This is Part 1 of our two-part series about planning for uncertainty. In this blog article, I talk about long-term uncertainty. Stay tuned for the next installment of the series where I discuss planning for short-term uncertainty.
Uncertainty is a part of doing business. We simply don’t operate in a world of perfect information in economics, in business, or in life for that matter. Sometimes the unknowns are known unknowns (e.g., the price volatility of raw materials in a product), and sometimes the unknowns are true unknowns. The true unknowns are the big ones like climate, geopolitical circumstances, and health crises. Even having a C-Suite leader out sick for a week can throw a wrench into the best-laid plans.
McKinsey has a framework for thinking about uncertainty, and here there are four different levels: (1) a predictable future, (2) alternate futures, (3) a range of futures, and (4) true ambiguity.
With our clients, we like to focus on two different kinds of uncertainty: long-term uncertainty and short-term uncertainty.
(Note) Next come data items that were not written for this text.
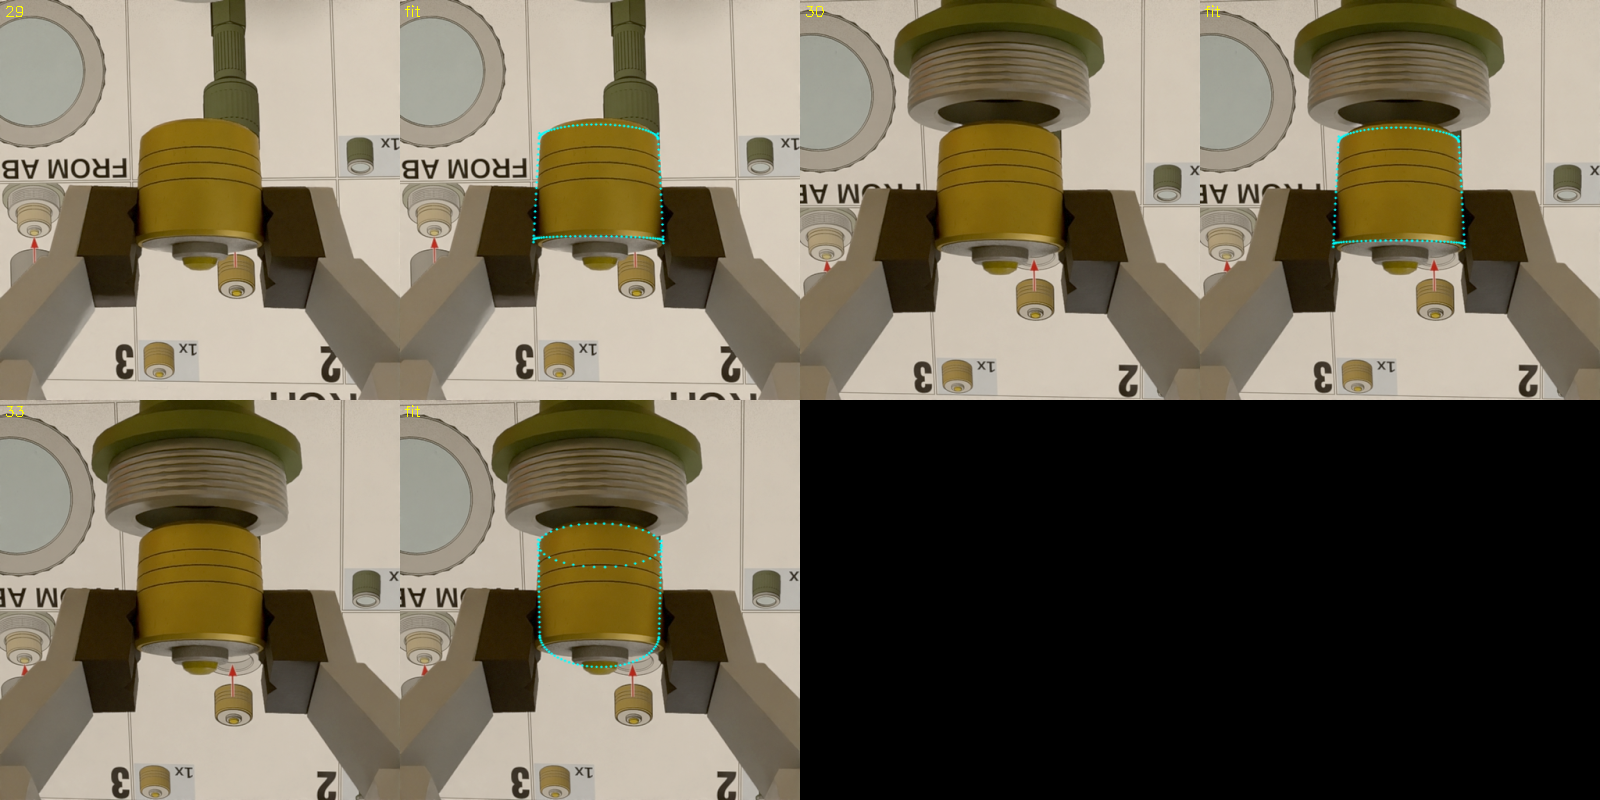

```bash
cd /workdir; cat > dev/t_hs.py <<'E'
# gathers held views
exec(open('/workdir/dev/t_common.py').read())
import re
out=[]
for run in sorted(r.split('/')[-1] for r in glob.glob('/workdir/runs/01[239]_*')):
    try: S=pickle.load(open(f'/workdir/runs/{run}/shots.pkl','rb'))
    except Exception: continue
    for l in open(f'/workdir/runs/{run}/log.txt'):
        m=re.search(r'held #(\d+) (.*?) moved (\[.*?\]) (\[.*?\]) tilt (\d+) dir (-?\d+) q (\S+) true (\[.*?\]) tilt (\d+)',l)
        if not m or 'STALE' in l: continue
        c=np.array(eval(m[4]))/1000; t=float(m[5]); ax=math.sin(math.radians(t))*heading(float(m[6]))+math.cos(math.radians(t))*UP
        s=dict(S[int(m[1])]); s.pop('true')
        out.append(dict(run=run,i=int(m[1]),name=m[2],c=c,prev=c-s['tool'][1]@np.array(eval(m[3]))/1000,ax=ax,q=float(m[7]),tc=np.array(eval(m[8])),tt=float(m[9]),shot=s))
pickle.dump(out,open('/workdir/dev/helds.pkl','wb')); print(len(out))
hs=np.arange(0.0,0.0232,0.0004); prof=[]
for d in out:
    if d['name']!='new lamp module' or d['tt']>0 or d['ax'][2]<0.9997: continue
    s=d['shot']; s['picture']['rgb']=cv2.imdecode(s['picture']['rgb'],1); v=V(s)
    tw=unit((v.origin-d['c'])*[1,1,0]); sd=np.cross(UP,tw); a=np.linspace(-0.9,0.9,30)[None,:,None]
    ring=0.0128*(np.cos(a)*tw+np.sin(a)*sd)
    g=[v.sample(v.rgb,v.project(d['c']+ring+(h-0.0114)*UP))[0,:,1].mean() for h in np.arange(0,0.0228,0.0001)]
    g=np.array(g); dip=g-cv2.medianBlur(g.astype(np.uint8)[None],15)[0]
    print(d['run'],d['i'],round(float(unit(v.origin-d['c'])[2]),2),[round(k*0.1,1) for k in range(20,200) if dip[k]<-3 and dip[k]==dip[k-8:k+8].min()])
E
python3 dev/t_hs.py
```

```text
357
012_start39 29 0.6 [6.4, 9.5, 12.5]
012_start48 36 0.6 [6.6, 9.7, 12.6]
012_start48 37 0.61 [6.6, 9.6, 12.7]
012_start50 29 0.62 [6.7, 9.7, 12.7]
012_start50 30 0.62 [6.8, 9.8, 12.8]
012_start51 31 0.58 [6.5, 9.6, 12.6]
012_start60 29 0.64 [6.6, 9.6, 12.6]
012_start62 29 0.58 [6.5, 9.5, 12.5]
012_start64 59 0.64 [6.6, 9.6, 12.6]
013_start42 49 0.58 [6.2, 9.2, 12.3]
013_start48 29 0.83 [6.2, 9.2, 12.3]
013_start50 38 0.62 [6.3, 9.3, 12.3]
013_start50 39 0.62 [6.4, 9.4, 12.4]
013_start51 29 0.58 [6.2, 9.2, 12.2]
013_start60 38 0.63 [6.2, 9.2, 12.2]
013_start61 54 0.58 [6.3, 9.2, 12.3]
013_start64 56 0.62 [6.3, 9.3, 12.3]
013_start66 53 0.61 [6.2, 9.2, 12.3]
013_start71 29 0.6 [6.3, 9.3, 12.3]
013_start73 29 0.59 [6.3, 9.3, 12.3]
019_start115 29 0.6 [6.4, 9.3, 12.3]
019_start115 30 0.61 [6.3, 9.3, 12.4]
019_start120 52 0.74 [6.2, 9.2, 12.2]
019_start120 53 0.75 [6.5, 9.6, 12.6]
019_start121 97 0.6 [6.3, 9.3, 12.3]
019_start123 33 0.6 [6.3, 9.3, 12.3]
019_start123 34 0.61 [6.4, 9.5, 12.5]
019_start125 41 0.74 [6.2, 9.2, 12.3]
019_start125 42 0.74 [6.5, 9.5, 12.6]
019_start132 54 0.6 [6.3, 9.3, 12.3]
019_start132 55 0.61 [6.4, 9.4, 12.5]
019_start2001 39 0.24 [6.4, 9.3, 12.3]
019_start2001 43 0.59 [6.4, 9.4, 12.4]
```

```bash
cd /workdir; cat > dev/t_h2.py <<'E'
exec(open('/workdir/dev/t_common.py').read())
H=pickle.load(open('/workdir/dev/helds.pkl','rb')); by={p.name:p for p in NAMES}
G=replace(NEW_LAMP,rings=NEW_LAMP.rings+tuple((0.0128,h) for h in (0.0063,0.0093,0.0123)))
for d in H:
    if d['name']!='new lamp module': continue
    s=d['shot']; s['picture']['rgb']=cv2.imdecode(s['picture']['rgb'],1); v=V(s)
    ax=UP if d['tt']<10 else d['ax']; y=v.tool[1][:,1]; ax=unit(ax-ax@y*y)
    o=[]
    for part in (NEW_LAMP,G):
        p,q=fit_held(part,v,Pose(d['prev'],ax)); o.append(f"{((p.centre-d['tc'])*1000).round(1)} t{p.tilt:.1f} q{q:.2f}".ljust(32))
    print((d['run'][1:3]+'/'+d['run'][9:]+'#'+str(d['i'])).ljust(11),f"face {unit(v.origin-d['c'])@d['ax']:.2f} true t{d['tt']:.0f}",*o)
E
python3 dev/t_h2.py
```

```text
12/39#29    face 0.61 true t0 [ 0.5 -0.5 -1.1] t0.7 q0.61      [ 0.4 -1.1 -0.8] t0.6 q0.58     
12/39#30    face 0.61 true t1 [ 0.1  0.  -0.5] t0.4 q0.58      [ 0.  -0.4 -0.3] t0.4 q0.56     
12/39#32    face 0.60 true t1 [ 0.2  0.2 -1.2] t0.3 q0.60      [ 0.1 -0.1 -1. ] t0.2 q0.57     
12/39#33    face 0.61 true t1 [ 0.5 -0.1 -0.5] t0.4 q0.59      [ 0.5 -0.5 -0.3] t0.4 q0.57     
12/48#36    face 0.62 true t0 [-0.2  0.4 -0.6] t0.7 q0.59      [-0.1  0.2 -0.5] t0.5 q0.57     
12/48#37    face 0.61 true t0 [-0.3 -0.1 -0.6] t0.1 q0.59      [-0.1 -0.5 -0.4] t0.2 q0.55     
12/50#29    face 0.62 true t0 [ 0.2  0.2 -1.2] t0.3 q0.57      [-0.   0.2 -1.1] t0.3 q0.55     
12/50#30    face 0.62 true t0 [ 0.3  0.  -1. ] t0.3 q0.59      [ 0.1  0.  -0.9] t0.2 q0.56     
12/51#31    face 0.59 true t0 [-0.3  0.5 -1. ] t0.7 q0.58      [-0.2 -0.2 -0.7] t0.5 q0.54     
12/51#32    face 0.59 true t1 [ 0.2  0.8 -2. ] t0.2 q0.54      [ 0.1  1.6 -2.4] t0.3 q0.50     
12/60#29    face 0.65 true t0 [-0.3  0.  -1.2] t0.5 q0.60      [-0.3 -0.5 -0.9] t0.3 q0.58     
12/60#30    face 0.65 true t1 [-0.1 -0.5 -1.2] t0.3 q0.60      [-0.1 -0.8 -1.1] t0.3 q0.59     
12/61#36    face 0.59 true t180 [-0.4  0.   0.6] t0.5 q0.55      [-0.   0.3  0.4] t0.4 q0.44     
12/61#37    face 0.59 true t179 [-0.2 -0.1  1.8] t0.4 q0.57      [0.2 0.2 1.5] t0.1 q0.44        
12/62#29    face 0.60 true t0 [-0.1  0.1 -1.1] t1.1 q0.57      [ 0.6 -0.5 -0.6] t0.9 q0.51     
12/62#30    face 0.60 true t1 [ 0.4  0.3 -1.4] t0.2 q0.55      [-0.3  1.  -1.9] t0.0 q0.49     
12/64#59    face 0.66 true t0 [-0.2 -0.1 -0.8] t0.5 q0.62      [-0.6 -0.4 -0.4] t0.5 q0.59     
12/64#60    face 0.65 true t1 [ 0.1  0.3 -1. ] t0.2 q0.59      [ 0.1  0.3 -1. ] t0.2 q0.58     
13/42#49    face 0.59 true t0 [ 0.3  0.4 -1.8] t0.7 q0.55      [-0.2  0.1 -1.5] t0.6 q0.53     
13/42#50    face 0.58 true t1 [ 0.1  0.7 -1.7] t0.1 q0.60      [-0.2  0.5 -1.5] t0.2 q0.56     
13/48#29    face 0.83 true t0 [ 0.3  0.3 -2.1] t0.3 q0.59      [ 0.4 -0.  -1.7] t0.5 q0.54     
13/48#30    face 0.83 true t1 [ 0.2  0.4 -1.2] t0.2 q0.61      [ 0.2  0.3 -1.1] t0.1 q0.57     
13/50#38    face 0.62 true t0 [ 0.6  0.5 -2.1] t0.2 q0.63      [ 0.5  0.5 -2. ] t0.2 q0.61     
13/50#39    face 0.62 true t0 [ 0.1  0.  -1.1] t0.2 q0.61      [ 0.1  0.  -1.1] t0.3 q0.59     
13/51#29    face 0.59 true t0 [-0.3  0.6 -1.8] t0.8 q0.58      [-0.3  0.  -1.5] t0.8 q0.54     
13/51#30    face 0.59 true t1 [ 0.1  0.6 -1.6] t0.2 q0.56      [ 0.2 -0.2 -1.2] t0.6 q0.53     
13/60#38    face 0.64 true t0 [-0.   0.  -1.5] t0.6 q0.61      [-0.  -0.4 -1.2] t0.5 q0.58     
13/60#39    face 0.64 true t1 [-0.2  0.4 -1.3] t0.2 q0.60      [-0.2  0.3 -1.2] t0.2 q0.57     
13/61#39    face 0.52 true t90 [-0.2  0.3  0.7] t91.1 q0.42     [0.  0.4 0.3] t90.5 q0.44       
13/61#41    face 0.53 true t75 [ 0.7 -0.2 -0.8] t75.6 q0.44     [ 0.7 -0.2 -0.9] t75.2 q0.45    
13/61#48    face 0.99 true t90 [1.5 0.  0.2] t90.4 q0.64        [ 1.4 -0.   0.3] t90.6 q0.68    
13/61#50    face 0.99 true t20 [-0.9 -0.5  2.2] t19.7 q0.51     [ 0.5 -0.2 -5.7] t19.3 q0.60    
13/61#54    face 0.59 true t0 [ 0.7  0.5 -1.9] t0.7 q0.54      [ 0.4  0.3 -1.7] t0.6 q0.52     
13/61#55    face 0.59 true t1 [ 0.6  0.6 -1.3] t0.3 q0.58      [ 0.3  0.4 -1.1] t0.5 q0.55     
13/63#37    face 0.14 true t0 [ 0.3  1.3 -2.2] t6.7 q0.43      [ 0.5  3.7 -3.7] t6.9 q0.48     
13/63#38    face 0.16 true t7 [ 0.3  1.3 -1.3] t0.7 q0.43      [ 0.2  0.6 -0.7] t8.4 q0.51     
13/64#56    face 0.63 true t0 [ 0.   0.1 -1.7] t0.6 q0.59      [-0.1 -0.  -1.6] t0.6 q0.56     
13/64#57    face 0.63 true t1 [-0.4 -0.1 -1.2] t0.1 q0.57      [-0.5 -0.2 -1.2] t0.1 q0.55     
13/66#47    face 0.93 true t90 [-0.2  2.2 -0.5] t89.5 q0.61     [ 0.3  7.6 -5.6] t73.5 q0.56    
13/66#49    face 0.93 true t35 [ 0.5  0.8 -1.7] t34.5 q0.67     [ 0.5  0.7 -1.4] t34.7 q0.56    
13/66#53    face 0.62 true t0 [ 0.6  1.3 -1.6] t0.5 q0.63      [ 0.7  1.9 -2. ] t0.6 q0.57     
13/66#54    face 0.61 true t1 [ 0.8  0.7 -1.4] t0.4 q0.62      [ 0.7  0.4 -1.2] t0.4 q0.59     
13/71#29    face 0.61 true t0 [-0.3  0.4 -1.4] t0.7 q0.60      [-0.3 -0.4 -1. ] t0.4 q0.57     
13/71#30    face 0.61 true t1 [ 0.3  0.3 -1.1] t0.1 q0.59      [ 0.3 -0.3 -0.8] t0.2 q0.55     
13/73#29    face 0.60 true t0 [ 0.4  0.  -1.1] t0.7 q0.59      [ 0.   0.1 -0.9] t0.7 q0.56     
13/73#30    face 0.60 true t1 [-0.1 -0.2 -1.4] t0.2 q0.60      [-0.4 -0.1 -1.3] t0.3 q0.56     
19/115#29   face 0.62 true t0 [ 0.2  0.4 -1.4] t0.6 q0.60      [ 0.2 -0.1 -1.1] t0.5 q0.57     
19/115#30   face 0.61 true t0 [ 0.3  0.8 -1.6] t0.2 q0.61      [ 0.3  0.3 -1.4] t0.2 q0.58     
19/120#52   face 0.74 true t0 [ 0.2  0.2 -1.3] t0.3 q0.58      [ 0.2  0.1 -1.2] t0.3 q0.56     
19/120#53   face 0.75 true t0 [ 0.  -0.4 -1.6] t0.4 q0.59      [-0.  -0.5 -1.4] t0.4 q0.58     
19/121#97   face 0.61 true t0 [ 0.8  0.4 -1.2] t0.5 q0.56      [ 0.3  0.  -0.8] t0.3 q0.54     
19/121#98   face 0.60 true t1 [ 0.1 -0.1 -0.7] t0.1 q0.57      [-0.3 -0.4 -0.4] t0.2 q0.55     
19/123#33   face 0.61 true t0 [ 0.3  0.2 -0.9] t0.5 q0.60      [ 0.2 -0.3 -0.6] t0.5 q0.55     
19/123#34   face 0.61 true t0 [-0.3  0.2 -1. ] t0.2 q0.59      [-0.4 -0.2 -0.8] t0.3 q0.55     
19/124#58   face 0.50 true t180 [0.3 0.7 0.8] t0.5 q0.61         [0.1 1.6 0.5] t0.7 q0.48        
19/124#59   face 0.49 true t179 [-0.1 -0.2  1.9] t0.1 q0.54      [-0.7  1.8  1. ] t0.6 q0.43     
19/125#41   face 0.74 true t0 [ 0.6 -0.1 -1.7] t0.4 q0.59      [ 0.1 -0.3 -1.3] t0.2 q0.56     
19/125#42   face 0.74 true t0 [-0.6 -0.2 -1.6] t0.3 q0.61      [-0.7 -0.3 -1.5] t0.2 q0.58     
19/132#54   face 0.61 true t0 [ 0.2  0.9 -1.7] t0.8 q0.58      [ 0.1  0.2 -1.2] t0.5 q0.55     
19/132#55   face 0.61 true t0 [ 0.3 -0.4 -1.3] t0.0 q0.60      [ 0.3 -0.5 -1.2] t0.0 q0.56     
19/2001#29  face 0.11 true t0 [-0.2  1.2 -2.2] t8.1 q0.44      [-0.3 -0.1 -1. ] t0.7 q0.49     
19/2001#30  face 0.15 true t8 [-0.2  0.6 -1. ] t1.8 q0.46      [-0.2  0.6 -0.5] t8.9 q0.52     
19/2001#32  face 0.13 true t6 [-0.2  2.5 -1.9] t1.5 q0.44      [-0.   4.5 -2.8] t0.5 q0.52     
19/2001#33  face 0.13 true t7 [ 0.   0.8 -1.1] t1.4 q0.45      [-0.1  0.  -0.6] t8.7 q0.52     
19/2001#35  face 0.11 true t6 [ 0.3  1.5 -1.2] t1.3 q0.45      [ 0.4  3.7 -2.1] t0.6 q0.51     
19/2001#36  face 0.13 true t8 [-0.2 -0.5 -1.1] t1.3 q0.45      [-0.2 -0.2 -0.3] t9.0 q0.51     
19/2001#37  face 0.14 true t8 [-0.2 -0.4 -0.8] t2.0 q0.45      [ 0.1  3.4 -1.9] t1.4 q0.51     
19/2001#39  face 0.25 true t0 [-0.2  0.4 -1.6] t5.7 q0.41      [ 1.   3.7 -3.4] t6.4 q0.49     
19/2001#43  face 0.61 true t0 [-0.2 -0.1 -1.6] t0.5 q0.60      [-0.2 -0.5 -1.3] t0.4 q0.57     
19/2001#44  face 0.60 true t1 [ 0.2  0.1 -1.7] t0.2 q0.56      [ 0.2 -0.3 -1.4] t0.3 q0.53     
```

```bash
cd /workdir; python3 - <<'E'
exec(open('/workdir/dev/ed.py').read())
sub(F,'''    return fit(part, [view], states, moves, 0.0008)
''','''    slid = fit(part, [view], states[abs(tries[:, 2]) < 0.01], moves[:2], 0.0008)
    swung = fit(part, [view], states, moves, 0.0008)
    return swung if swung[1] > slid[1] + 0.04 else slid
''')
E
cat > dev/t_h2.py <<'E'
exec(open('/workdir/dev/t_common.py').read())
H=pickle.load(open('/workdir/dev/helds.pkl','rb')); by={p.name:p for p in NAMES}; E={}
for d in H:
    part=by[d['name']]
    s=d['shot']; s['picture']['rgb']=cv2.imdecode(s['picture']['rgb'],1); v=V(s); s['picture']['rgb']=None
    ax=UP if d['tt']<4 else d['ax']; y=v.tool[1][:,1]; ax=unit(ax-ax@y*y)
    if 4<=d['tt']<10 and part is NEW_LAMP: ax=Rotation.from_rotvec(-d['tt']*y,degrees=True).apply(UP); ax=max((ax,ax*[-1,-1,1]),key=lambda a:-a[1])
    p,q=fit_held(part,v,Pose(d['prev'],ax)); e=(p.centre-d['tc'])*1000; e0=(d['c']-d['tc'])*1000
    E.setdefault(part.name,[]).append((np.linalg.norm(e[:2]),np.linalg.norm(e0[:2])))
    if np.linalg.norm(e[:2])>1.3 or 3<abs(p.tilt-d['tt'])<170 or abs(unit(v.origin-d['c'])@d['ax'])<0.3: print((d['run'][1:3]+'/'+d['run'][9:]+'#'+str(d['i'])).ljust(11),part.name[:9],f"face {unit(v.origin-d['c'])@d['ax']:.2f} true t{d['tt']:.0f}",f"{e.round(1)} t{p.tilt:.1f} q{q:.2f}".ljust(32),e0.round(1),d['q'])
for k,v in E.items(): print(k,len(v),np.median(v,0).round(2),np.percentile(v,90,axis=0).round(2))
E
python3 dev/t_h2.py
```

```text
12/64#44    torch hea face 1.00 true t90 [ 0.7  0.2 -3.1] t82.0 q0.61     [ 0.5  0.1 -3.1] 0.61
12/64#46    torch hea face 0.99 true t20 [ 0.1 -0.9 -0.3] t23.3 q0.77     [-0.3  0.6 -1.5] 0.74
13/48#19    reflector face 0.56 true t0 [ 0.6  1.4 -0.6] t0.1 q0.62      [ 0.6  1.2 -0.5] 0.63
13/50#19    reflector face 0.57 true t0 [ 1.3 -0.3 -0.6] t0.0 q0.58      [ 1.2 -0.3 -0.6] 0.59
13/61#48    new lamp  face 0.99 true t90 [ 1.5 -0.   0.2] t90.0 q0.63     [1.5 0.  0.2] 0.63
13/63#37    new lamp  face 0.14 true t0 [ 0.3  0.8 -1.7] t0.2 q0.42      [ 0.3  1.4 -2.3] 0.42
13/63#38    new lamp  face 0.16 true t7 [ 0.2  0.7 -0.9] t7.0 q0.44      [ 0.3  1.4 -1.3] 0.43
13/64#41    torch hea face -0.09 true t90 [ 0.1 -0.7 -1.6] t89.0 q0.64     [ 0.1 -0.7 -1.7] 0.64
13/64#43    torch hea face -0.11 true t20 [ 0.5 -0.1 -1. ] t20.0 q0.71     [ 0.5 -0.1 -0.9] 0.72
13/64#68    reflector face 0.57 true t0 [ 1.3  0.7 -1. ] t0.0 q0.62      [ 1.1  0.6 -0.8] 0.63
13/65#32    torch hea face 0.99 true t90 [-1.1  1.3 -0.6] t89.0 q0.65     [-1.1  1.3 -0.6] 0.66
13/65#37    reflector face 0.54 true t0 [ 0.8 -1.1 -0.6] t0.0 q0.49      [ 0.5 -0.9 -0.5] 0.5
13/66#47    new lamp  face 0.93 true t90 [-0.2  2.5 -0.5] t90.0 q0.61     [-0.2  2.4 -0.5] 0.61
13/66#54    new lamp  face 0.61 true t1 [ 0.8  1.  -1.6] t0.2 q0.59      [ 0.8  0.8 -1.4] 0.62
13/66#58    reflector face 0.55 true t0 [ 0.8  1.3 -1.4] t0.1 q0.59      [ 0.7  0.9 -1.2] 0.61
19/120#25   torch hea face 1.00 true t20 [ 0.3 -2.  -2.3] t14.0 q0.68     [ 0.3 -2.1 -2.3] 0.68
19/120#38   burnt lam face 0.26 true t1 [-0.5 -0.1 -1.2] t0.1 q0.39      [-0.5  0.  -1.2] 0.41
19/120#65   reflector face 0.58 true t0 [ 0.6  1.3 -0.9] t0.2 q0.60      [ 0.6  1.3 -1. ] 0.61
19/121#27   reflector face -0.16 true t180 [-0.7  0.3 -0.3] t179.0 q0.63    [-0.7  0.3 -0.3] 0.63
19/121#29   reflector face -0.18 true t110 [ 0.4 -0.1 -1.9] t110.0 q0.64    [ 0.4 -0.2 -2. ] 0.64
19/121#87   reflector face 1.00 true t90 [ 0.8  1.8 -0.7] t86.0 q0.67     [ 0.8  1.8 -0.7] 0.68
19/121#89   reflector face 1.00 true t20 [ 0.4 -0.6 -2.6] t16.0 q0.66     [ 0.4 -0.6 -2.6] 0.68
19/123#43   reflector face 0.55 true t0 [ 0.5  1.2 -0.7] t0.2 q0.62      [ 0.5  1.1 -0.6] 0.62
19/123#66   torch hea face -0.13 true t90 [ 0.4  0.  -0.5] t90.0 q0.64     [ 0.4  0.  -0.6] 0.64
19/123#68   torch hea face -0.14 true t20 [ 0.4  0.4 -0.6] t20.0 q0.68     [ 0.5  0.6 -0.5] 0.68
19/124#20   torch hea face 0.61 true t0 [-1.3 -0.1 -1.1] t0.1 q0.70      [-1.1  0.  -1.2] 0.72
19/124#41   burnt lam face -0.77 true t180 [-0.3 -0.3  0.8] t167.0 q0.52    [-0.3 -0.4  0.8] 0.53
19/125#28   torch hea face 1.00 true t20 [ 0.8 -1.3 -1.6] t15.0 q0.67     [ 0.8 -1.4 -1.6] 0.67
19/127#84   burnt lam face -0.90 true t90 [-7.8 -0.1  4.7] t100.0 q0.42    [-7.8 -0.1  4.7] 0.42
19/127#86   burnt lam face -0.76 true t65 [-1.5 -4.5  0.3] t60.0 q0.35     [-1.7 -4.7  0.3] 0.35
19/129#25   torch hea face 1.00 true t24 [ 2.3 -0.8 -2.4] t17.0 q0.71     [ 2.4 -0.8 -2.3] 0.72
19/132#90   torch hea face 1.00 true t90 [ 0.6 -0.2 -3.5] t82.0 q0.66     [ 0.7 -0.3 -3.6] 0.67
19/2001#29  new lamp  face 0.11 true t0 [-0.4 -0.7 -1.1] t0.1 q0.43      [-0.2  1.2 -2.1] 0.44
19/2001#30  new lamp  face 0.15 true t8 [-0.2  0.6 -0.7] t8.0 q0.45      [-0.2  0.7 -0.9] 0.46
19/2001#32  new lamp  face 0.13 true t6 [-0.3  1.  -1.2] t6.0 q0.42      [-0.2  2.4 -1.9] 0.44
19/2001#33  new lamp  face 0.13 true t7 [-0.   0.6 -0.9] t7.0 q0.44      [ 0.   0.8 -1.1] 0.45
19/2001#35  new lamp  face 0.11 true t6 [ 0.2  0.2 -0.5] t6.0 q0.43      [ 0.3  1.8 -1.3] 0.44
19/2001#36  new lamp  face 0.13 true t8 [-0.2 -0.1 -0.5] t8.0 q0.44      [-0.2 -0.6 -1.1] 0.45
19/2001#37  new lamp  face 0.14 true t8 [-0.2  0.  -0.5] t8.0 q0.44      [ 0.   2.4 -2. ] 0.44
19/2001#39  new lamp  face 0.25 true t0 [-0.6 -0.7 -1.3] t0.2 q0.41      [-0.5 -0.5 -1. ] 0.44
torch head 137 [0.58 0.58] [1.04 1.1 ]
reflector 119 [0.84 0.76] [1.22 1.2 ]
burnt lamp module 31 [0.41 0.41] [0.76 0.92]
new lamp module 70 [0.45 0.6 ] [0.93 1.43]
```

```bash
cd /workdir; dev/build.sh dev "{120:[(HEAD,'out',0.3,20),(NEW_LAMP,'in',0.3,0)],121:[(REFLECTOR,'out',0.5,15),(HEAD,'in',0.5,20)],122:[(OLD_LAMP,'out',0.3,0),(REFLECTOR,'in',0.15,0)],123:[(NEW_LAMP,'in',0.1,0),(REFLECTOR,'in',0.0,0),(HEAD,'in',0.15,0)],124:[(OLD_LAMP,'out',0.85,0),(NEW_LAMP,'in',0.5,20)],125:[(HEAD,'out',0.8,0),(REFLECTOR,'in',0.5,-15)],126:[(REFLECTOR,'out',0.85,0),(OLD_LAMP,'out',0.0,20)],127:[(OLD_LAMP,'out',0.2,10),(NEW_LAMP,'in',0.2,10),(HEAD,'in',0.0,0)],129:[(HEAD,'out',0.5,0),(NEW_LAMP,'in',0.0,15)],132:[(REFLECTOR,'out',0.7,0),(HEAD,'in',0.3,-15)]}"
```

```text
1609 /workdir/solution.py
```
The strategies we suggest account for what kind of uncertainty we face within this framework. Often, the first part of the work is getting leaders to make time to think about these issues at all.
There are different reasons businesses and leaders often avoid thinking about uncertainty—it’s unpleasant, there are no easy answers, and it takes time away from the day-to-day aspects of doing business. Yet, building a bold and sustainable business means asking the hard questions and laying out the contingency plans you hope you never have to use.
In this blog series, we’ll go over some of our top tips—for strategy and mindset—for approaching long-term and short-term uncertainty.
Let’s start with long-term uncertainty: how should we think about uncertainty? And how should we plan for it? Here, we’ll walk through a few examples of long-term uncertainty to give you a map for the right kinds of questions to ask and the general mindset to have when approaching different kinds of long-range uncertainty.
When you’re asking difficult questions in your business, it can be helpful to ground into the things that you know and that you have control over. These are your first principles. The idea of first principles comes from ancient philosophy—what are the bedrock beliefs and ideas that we build everything else upon?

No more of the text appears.